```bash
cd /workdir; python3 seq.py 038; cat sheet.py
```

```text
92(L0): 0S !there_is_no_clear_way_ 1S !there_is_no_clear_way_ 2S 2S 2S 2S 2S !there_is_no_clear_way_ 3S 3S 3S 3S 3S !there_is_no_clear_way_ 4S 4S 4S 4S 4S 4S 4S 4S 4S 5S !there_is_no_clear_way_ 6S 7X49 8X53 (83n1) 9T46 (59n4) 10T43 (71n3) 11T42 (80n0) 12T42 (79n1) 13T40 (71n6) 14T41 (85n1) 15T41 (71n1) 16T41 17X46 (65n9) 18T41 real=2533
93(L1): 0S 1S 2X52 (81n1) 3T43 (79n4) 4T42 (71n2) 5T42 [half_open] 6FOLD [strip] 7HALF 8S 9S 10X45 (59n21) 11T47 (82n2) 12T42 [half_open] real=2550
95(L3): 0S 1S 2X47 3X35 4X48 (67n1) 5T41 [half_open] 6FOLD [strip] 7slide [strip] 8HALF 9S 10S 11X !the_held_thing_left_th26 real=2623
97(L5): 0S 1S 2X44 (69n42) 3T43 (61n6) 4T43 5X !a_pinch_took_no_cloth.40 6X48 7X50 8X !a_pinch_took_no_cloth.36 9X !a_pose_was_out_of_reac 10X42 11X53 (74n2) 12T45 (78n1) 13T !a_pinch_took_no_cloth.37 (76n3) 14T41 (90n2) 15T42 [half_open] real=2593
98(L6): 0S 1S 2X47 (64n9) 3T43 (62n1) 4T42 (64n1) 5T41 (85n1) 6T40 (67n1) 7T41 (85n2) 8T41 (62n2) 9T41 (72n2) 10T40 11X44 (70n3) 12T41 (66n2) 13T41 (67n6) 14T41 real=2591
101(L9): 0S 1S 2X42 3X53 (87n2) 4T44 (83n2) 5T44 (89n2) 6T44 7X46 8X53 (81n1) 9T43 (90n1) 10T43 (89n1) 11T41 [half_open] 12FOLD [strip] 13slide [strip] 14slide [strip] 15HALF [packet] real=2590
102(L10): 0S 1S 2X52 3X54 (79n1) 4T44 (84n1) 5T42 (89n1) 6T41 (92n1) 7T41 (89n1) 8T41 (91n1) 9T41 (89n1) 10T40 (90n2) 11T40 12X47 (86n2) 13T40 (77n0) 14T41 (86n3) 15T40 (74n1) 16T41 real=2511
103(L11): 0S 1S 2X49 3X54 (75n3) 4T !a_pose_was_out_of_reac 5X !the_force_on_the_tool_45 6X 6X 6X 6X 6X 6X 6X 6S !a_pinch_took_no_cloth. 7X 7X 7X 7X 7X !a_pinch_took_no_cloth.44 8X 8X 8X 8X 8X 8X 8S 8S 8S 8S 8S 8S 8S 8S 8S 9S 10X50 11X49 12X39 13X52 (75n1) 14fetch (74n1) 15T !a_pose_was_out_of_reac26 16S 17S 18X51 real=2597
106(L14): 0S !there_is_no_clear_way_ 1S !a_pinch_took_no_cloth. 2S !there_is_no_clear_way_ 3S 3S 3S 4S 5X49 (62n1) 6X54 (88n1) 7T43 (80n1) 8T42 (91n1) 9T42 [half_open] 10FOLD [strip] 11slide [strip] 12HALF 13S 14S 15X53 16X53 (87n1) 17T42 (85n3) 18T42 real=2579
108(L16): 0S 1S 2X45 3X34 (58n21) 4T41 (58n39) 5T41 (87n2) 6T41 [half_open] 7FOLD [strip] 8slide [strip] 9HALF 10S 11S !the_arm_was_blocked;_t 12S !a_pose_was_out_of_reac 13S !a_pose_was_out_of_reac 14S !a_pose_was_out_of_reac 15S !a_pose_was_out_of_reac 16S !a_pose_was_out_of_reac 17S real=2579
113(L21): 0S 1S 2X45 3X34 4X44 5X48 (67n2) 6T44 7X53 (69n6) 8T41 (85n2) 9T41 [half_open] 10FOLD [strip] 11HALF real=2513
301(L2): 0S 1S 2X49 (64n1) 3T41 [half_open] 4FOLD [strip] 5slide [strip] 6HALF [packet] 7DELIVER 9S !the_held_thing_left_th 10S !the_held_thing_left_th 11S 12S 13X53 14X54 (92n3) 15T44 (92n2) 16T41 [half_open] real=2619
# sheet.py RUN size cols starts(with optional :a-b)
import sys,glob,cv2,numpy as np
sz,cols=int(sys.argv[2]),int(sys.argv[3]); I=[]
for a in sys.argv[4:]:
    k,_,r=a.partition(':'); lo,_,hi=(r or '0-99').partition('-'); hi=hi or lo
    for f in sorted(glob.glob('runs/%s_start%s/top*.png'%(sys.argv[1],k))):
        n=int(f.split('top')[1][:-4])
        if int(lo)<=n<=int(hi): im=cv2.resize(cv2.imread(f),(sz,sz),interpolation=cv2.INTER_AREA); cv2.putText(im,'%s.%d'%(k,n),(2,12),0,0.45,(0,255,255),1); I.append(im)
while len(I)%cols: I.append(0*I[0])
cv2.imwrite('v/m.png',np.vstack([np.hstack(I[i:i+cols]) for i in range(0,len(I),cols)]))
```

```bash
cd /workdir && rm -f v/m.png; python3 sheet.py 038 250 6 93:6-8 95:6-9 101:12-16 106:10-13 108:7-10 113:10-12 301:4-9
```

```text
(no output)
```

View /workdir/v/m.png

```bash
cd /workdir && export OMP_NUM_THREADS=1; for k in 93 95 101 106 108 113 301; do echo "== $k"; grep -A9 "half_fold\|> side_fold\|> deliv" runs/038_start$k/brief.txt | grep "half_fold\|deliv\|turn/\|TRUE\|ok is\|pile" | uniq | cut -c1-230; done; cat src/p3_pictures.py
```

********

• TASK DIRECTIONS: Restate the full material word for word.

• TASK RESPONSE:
```bash
cd /workdir; python3 seq.py 038; cat sheet.py
```

```text
92(L0): 0S !there_is_no_clear_way_ 1S !there_is_no_clear_way_ 2S 2S 2S 2S 2S !there_is_no_clear_way_ 3S 3S 3S 3S 3S !there_is_no_clear_way_ 4S 4S 4S 4S 4S 4S 4S 4S 4S 5S !there_is_no_clear_way_ 6S 7X49 8X53 (83n1) 9T46 (59n4) 10T43 (71n3) 11T42 (80n0) 12T42 (79n1) 13T40 (71n6) 14T41 (85n1) 15T41 (71n1) 16T41 17X46 (65n9) 18T41 real=2533
93(L1): 0S 1S 2X52 (81n1) 3T43 (79n4) 4T42 (71n2) 5T42 [half_open] 6FOLD [strip] 7HALF 8S 9S 10X45 (59n21) 11T47 (82n2) 12T42 [half_open] real=2550
95(L3): 0S 1S 2X47 3X35 4X48 (67n1) 5T41 [half_open] 6FOLD [strip] 7slide [strip] 8HALF 9S 10S 11X !the_held_thing_left_th26 real=2623
97(L5): 0S 1S 2X44 (69n42) 3T43 (61n6) 4T43 5X !a_pinch_took_no_cloth.40 6X48 7X50 8X !a_pinch_took_no_cloth.36 9X !a_pose_was_out_of_reac 10X42 11X53 (74n2) 12T45 (78n1) 13T !a_pinch_took_no_cloth.37 (76n3) 14T41 (90n2) 15T42 [half_open] real=2593
98(L6): 0S 1S 2X47 (64n9) 3T43 (62n1) 4T42 (64n1) 5T41 (85n1) 6T40 (67n1) 7T41 (85n2) 8T41 (62n2) 9T41 (72n2) 10T40 11X44 (70n3) 12T41 (66n2) 13T41 (67n6) 14T41 real=2591
101(L9): 0S 1S 2X42 3X53 (87n2) 4T44 (83n2) 5T44 (89n2) 6T44 7X46 8X53 (81n1) 9T43 (90n1) 10T43 (89n1) 11T41 [half_open] 12FOLD [strip] 13slide [strip] 14slide [strip] 15HALF [packet] real=2590
102(L10): 0S 1S 2X52 3X54 (79n1) 4T44 (84n1) 5T42 (89n1) 6T41 (92n1) 7T41 (89n1) 8T41 (91n1) 9T41 (89n1) 10T40 (90n2) 11T40 12X47 (86n2) 13T40 (77n0) 14T41 (86n3) 15T40 (74n1) 16T41 real=2511
103(L11): 0S 1S 2X49 3X54 (75n3) 4T !a_pose_was_out_of_reac 5X !the_force_on_the_tool_45 6X 6X 6X 6X 6X 6X 6X 6S !a_pinch_took_no_cloth. 7X 7X 7X 7X 7X !a_pinch_took_no_cloth.44 8X 8X 8X 8X 8X 8X 8S 8S 8S 8S 8S 8S 8S 8S 8S 9S 10X50 11X49 12X39 13X52 (75n1) 14fetch (74n1) 15T !a_pose_was_out_of_reac26 16S 17S 18X51 real=2597
106(L14): 0S !there_is_no_clear_way_ 1S !a_pinch_took_no_cloth. 2S !there_is_no_clear_way_ 3S 3S 3S 4S 5X49 (62n1) 6X54 (88n1) 7T43 (80n1) 8T42 (91n1) 9T42 [half_open] 10FOLD [strip] 11slide [strip] 12HALF 13S 14S 15X53 16X53 (87n1) 17T42 (85n3) 18T42 real=2579
108(L16): 0S 1S 2X45 3X34 (58n21) 4T41 (58n39) 5T41 (87n2) 6T41 [half_open] 7FOLD [strip] 8slide [strip] 9HALF 10S 11S !the_arm_was_blocked;_t 12S !a_pose_was_out_of_reac 13S !a_pose_was_out_of_reac 14S !a_pose_was_out_of_reac 15S !a_pose_was_out_of_reac 16S !a_pose_was_out_of_reac 17S real=2579
113(L21): 0S 1S 2X45 3X34 4X44 5X48 (67n2) 6T44 7X53 (69n6) 8T41 (85n2) 9T41 [half_open] 10FOLD [strip] 11HALF real=2513
301(L2): 0S 1S 2X49 (64n1) 3T41 [half_open] 4FOLD [strip] 5slide [strip] 6HALF [packet] 7DELIVER 9S !the_held_thing_left_th 10S !the_held_thing_left_th 11S 12S 13X53 14X54 (92n3) 15T44 (92n2) 16T41 [half_open] real=2619
# sheet.py RUN size cols starts(with optional :a-b)
import sys,glob,cv2,numpy as np
sz,cols=int(sys.argv[2]),int(sys.argv[3]); I=[]
for a in sys.argv[4:]:
    k,_,r=a.partition(':'); lo,_,hi=(r or '0-99').partition('-'); hi=hi or lo
    for f in sorted(glob.glob('runs/%s_start%s/top*.png'%(sys.argv[1],k))):
        n=int(f.split('top')[1][:-4])
        if int(lo)<=n<=int(hi): im=cv2.resize(cv2.imread(f),(sz,sz),interpolation=cv2.INTER_AREA); cv2.putText(im,'%s.%d'%(k,n),(2,12),0,0.45,(0,255,255),1); I.append(im)
while len(I)%cols: I.append(0*I[0])
cv2.imwrite('v/m.png',np.vstack([np.hstack(I[i:i+cols]) for i in range(0,len(I),cols)]))
```

```bash
cd /workdir && rm -f v/m.png; python3 sheet.py 038 250 6 93:6-8 95:6-9 101:12-16 106:10-13 108:7-10 113:10-12 301:4-9
```

```text
(no output)
```

View /workdir/v/m.png

```bash
cd /workdir && export OMP_NUM_THREADS=1; for k in 93 95 101 106 108 113 301; do echo "== $k"; grep -A9 "half_fold\|> side_fold\|> deliv" runs/038_start$k/brief.txt | grep "half_fold\|deliv\|turn/\|TRUE\|ok is\|pile" | uniq | cut -c1-230; done; cat src/p3_pictures.py
```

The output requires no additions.